Volume 18 • Issue 44 | March 17 - 23, 2006

Knickerbocker tenants win temporary block of landlord plan

By Ronda Kaysen

Tenants temporarily thwarted their landlord’s attempt to deregulate a Chinatown apartment complex when a judge ordered a temporary stay last week on the landlord’s bid to deregulate.

In January, Cherry Green Management got a nod of approval from the state to deregulate Knickerbocker Village, a 4,000-tenant complex that has been regulated by a rent protection program since it opened in 1934.

The Tenants Association filed suit to block the process at the complex, which sits between the Brooklyn and Manhattan bridges. On March 9, New York State Supreme Court Judge Sherry Klein Heitler put a temporary stay on the deregulation bid until an April 10 hearing that will determine whether or not the case goes to trial.

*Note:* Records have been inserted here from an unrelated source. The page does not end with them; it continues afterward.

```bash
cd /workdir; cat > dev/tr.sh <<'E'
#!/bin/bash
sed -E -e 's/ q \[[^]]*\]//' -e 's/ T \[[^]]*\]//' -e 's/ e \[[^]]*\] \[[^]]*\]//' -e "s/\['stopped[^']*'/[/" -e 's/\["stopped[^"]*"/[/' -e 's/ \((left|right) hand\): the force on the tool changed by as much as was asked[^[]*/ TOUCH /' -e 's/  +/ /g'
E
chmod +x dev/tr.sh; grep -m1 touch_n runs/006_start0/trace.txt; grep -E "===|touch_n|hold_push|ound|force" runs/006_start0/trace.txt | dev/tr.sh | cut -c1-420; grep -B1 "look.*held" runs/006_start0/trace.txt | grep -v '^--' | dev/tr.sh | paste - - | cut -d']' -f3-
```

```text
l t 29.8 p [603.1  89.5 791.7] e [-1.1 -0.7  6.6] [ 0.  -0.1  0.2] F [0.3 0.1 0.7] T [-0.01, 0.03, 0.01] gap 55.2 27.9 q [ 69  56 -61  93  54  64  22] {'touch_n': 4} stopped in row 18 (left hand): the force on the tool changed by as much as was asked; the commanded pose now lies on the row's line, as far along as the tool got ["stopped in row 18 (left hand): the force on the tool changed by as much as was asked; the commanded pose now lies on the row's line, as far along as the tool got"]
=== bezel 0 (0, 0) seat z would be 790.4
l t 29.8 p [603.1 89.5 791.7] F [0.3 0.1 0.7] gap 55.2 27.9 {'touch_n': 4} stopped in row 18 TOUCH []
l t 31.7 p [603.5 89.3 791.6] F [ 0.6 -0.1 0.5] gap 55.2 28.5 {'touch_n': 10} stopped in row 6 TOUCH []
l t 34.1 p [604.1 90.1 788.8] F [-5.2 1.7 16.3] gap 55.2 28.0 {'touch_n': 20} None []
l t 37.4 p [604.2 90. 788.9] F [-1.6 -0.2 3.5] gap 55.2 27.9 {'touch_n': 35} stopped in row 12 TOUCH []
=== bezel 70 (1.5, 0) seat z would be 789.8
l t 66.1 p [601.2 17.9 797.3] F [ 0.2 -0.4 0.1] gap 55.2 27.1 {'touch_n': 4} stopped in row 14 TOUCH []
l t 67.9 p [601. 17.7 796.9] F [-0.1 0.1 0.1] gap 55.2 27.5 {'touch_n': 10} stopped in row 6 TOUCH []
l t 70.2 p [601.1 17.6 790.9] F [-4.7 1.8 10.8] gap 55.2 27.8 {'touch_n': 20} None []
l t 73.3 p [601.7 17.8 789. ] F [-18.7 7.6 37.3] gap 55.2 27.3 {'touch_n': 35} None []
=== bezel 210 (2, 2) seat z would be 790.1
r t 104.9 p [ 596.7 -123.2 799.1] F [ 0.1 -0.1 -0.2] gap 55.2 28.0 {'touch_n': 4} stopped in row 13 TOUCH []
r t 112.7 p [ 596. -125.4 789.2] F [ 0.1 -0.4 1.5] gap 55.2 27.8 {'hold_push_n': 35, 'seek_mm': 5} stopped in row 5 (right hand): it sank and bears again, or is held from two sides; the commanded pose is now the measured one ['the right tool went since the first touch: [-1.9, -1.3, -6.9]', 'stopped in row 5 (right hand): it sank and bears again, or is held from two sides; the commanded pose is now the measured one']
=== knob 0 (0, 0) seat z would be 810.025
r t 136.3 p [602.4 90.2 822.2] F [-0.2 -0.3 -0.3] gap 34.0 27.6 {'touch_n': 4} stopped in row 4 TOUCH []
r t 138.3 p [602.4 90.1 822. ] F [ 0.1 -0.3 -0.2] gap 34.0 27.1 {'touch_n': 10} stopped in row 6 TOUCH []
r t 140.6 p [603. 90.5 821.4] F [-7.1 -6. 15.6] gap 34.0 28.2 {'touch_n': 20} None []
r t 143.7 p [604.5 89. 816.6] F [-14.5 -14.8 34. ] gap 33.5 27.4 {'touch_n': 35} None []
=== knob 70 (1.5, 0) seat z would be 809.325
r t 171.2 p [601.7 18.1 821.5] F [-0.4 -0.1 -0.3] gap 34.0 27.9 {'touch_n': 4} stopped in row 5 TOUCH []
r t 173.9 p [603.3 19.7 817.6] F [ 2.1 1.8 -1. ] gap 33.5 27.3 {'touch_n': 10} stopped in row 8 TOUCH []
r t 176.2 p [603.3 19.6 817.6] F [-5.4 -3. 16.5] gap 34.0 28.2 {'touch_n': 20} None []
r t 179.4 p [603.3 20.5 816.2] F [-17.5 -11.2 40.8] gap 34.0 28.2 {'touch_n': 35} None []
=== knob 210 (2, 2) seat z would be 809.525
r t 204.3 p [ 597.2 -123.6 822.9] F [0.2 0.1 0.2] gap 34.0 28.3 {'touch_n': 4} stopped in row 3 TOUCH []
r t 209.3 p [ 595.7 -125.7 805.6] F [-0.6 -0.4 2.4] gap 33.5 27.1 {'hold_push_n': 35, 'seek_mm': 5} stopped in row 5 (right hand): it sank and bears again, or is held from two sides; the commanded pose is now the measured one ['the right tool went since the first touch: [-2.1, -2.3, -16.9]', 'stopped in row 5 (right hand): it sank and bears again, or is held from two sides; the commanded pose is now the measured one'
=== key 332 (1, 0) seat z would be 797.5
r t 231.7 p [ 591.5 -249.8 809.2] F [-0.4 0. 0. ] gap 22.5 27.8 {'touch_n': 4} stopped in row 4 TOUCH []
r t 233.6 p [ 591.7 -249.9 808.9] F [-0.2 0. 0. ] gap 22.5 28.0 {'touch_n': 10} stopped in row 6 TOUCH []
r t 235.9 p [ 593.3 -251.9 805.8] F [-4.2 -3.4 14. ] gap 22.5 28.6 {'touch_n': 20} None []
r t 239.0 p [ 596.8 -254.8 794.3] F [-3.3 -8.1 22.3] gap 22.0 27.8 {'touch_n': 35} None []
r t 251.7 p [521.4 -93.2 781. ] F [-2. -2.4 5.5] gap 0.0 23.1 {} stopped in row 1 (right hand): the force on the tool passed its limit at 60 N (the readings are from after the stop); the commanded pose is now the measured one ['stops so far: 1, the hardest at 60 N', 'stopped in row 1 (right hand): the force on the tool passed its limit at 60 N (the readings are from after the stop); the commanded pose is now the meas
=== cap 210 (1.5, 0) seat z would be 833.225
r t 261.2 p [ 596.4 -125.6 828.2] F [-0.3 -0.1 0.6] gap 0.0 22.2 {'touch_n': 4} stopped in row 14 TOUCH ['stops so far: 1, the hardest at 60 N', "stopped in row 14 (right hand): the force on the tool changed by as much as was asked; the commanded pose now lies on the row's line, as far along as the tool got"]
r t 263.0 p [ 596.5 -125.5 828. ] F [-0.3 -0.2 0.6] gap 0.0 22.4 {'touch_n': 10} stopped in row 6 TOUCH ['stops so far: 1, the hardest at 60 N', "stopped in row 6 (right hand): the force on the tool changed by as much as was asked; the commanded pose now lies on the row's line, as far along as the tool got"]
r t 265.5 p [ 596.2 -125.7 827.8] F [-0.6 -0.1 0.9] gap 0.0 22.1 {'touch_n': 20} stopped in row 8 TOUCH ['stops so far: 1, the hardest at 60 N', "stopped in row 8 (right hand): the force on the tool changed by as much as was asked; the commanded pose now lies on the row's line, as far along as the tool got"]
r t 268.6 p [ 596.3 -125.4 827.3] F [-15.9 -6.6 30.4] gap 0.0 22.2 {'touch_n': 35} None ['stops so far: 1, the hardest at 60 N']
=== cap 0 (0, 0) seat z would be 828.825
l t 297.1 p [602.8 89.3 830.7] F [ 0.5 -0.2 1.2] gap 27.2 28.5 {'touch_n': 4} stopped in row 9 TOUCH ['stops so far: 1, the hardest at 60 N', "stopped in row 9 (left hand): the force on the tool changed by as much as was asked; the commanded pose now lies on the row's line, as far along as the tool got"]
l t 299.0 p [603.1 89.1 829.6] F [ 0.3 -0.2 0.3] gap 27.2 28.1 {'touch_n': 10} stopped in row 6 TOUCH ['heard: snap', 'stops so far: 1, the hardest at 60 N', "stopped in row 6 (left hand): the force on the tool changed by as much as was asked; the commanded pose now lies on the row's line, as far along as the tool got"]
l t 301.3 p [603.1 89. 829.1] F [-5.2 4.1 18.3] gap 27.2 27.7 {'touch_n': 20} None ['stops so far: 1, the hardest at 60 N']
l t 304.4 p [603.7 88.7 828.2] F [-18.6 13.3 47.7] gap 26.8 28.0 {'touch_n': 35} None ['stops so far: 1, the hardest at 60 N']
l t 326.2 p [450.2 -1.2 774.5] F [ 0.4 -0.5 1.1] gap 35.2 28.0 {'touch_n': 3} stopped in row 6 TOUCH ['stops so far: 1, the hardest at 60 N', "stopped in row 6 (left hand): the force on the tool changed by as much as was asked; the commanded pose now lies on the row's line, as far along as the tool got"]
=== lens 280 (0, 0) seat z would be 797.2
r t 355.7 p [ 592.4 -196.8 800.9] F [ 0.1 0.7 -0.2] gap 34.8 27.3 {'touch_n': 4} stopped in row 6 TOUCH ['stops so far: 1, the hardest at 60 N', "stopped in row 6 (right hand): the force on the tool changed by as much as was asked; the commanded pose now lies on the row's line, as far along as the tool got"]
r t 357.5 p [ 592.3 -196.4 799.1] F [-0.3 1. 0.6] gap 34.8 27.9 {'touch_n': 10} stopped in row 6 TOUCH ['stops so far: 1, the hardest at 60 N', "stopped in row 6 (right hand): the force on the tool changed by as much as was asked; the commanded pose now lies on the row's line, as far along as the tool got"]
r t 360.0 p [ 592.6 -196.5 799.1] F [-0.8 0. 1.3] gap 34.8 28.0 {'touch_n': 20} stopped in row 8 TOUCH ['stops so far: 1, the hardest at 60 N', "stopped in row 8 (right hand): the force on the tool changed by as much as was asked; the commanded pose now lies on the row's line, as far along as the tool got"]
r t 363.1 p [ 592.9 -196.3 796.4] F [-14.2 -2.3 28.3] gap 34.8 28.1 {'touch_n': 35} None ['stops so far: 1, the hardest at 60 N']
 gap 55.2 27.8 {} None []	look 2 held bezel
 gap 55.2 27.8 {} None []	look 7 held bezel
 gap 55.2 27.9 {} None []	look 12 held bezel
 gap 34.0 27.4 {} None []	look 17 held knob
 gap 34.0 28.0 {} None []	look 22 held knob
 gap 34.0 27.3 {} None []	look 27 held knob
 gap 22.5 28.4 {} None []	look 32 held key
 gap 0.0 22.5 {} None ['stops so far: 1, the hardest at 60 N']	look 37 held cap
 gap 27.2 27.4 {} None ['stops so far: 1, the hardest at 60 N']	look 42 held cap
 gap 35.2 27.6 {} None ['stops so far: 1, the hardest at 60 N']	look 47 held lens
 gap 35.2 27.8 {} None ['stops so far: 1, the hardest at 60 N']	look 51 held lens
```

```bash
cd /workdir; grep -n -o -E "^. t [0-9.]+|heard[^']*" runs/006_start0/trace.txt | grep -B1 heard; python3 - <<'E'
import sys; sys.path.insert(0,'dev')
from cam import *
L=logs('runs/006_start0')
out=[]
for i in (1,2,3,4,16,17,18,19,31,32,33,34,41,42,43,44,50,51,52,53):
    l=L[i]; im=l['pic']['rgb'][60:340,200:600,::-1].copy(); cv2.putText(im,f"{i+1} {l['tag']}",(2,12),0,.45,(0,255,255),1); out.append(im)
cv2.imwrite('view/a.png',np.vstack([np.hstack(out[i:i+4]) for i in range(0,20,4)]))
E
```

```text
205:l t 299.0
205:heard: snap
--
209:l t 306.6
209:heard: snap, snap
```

“The grounds were there that this thing is open to trial,” said Robert Wilson, an elected member of the Tenants Association and the association’s former president. “We do have excellent law behind us.”

The New York State Division of Housing and Community Renewal, the agency overseeing the property, approved Cherry Green’s deregulation application on Jan. 13, laying out a list of conditions that the management company must follow. Cherry Green must offer rent-stabilized leases to current and future tenants; the building cannot be turned into a co-op for five years; and tenants would be protected from co-op-related evictions for 20 years.

“We’ll all go before the judge in a couple of weeks and our attorneys will discuss it with the judge,” said Cherry Green general manager Vincent Callagy.

Tenants insist D.H.C.R. had no business deregulating the complex. Article IV, a precursor to the Mitchell-Lama, middle class rent regulation program, has no provisions for deregulating pre-1962 buildings.

“It’s illegal and you cannot deregulate the property,” said Wilson.

D.H.C.R. disagrees with the reading of the law. In her Jan. 13 decision, Commissioner Judith Calogero wrote, “The committee’s argument — that a limited dividend housing company constructed prior to 1962 must remain under such use seemingly forever — runs counter to the structure of this and every affordable housing program.”

Wilson worries that without restrictions, the complex, which is 68 percent Chinese, will lose its diverse character and prospective low- and moderate-income tenants will be turned away in favor of wealthier residents.

“If you do deregulate Knickerbocker Village, there’s no limit on who the owners could choose to move in here,” said Wilson. “The mayor and Pataki claim they want to create more affordable housing, but I don’t see them trying to hold onto what they have.”

Callagy declined to respond to the tenants’ claim, saying only, “I don’t agree with their position.”

Last May, Gov. Pataki and Mayor Bloomberg announced that Knickerbocker Village would get $5 million from the Lower Manhattan Development Corporation out of a fund to build and preserve affordable housing Downtown. Dep. Mayor Daniel Doctoroff said then that the money would keep Knickerbocker apartments affordable permanently.